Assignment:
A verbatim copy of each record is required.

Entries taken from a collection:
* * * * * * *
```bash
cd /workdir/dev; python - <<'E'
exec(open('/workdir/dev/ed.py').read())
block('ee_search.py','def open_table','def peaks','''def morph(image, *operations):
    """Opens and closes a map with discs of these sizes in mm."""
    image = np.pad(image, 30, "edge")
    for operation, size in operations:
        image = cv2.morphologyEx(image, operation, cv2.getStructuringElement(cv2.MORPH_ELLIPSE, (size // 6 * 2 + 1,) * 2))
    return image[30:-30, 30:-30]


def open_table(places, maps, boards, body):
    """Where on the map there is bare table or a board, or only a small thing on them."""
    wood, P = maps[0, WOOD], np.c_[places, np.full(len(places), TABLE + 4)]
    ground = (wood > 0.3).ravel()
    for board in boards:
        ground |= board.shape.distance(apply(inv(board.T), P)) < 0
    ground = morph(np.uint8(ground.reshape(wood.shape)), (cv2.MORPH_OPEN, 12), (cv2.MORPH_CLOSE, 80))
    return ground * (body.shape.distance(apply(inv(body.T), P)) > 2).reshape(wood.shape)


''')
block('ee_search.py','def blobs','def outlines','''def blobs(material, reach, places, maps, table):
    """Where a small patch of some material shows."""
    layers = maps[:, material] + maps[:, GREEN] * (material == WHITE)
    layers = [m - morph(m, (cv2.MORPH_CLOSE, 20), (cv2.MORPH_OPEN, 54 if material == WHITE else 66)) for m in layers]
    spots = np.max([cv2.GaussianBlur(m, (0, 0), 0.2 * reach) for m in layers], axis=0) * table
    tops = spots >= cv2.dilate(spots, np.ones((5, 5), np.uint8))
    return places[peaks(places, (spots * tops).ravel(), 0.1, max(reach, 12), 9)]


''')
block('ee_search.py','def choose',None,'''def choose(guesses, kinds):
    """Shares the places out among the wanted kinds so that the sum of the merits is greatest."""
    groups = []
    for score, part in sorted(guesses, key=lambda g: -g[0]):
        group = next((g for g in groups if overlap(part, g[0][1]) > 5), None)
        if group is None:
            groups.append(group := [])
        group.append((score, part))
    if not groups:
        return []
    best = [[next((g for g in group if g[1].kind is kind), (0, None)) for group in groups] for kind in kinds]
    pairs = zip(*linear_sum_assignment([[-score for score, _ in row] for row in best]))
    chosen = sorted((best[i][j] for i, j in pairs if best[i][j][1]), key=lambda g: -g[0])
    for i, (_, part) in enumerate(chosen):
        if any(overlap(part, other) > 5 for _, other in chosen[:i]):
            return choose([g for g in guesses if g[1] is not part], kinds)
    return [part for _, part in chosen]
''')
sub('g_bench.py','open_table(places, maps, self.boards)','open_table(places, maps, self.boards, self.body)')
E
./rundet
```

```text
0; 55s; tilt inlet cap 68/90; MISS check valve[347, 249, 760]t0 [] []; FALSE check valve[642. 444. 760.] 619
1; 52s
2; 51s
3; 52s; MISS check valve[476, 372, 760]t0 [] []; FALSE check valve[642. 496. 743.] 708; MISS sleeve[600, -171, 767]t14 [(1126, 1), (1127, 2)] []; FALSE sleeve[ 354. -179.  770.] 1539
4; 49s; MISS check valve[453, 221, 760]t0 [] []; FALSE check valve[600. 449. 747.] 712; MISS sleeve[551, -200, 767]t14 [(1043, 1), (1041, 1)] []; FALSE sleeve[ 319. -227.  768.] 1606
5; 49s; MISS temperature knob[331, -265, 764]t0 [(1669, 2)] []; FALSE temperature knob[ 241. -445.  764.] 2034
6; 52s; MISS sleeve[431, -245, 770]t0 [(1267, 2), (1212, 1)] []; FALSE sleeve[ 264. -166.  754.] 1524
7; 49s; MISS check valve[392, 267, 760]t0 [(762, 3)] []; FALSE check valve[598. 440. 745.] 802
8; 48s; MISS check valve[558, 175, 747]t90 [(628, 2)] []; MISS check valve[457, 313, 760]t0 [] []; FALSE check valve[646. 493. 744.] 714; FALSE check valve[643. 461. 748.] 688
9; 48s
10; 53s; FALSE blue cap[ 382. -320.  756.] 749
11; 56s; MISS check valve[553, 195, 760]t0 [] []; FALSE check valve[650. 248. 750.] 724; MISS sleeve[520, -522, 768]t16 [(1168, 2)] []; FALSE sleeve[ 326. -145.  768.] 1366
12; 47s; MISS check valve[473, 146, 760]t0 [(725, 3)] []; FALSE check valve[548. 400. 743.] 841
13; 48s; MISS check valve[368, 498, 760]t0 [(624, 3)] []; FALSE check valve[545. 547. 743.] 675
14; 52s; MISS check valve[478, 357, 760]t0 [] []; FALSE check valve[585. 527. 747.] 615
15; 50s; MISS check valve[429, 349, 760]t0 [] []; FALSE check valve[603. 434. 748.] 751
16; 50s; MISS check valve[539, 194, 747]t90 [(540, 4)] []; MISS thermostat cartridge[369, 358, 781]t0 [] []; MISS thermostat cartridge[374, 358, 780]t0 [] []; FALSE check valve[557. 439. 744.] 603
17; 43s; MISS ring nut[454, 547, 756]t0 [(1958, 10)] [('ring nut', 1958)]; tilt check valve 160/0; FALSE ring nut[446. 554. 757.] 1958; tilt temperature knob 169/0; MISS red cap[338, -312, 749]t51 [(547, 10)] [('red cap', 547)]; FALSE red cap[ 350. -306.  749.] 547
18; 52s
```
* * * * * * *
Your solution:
```bash
cd /workdir/dev; python - <<'E'
exec(open('/workdir/dev/ed.py').read())
block('ee_search.py','def open_table','def peaks','''def morph(image, *operations):
    """Opens and closes a map with discs of these sizes in mm."""
    image = np.pad(image, 30, "edge")
    for operation, size in operations:
        image = cv2.morphologyEx(image, operation, cv2.getStructuringElement(cv2.MORPH_ELLIPSE, (size // 6 * 2 + 1,) * 2))
    return image[30:-30, 30:-30]


def open_table(places, maps, boards, body):
    """Where on the map there is bare table or a board, or only a small thing on them."""
    wood, P = maps[0, WOOD], np.c_[places, np.full(len(places), TABLE + 4)]
    ground = (wood > 0.3).ravel()
    for board in boards:
        ground |= board.shape.distance(apply(inv(board.T), P)) < 0
    ground = morph(np.uint8(ground.reshape(wood.shape)), (cv2.MORPH_OPEN, 12), (cv2.MORPH_CLOSE, 80))
    return ground * (body.shape.distance(apply(inv(body.T), P)) > 2).reshape(wood.shape)


''')
block('ee_search.py','def blobs','def outlines','''def blobs(material, reach, places, maps, table):
    """Where a small patch of some material shows."""
    layers = maps[:, material] + maps[:, GREEN] * (material == WHITE)
    layers = [m - morph(m, (cv2.MORPH_CLOSE, 20), (cv2.MORPH_OPEN, 54 if material == WHITE else 66)) for m in layers]
    spots = np.max([cv2.GaussianBlur(m, (0, 0), 0.2 * reach) for m in layers], axis=0) * table
    tops = spots >= cv2.dilate(spots, np.ones((5, 5), np.uint8))
    return places[peaks(places, (spots * tops).ravel(), 0.1, max(reach, 12), 9)]


''')
block('ee_search.py','def choose',None,'''def choose(guesses, kinds):
    """Shares the places out among the wanted kinds so that the sum of the merits is greatest."""
    groups = []
    for score, part in sorted(guesses, key=lambda g: -g[0]):
        group = next((g for g in groups if overlap(part, g[0][1]) > 5), None)
        if group is None:
            groups.append(group := [])
        group.append((score, part))
    if not groups:
        return []
    best = [[next((g for g in group if g[1].kind is kind), (0, None)) for group in groups] for kind in kinds]
    pairs = zip(*linear_sum_assignment([[-score for score, _ in row] for row in best]))
    chosen = sorted((best[i][j] for i, j in pairs if best[i][j][1]), key=lambda g: -g[0])
    for i, (_, part) in enumerate(chosen):
        if any(overlap(part, other) > 5 for _, other in chosen[:i]):
            return choose([g for g in guesses if g[1] is not part], kinds)
    return [part for _, part in chosen]
''')
sub('g_bench.py','open_table(places, maps, self.boards)','open_table(places, maps, self.boards, self.body)')
E
./rundet
```

```text
0; 55s; tilt inlet cap 68/90; MISS check valve[347, 249, 760]t0 [] []; FALSE check valve[642. 444. 760.] 619
1; 52s
2; 51s
3; 52s; MISS check valve[476, 372, 760]t0 [] []; FALSE check valve[642. 496. 743.] 708; MISS sleeve[600, -171, 767]t14 [(1126, 1), (1127, 2)] []; FALSE sleeve[ 354. -179.  770.] 1539
4; 49s; MISS check valve[453, 221, 760]t0 [] []; FALSE check valve[600. 449. 747.] 712; MISS sleeve[551, -200, 767]t14 [(1043, 1), (1041, 1)] []; FALSE sleeve[ 319. -227.  768.] 1606
5; 49s; MISS temperature knob[331, -265, 764]t0 [(1669, 2)] []; FALSE temperature knob[ 241. -445.  764.] 2034
6; 52s; MISS sleeve[431, -245, 770]t0 [(1267, 2), (1212, 1)] []; FALSE sleeve[ 264. -166.  754.] 1524
7; 49s; MISS check valve[392, 267, 760]t0 [(762, 3)] []; FALSE check valve[598. 440. 745.] 802
8; 48s; MISS check valve[558, 175, 747]t90 [(628, 2)] []; MISS check valve[457, 313, 760]t0 [] []; FALSE check valve[646. 493. 744.] 714; FALSE check valve[643. 461. 748.] 688
9; 48s
10; 53s; FALSE blue cap[ 382. -320.  756.] 749
11; 56s; MISS check valve[553, 195, 760]t0 [] []; FALSE check valve[650. 248. 750.] 724; MISS sleeve[520, -522, 768]t16 [(1168, 2)] []; FALSE sleeve[ 326. -145.  768.] 1366
12; 47s; MISS check valve[473, 146, 760]t0 [(725, 3)] []; FALSE check valve[548. 400. 743.] 841
13; 48s; MISS check valve[368, 498, 760]t0 [(624, 3)] []; FALSE check valve[545. 547. 743.] 675
14; 52s; MISS check valve[478, 357, 760]t0 [] []; FALSE check valve[585. 527. 747.] 615
15; 50s; MISS check valve[429, 349, 760]t0 [] []; FALSE check valve[603. 434. 748.] 751
16; 50s; MISS check valve[539, 194, 747]t90 [(540, 4)] []; MISS thermostat cartridge[369, 358, 781]t0 [] []; MISS thermostat cartridge[374, 358, 780]t0 [] []; FALSE check valve[557. 439. 744.] 603
17; 43s; MISS ring nut[454, 547, 756]t0 [(1958, 10)] [('ring nut', 1958)]; tilt check valve 160/0; FALSE ring nut[446. 554. 757.] 1958; tilt temperature knob 169/0; MISS red cap[338, -312, 749]t51 [(547, 10)] [('red cap', 547)]; FALSE red cap[ 350. -306.  749.] 547
18; 52s
```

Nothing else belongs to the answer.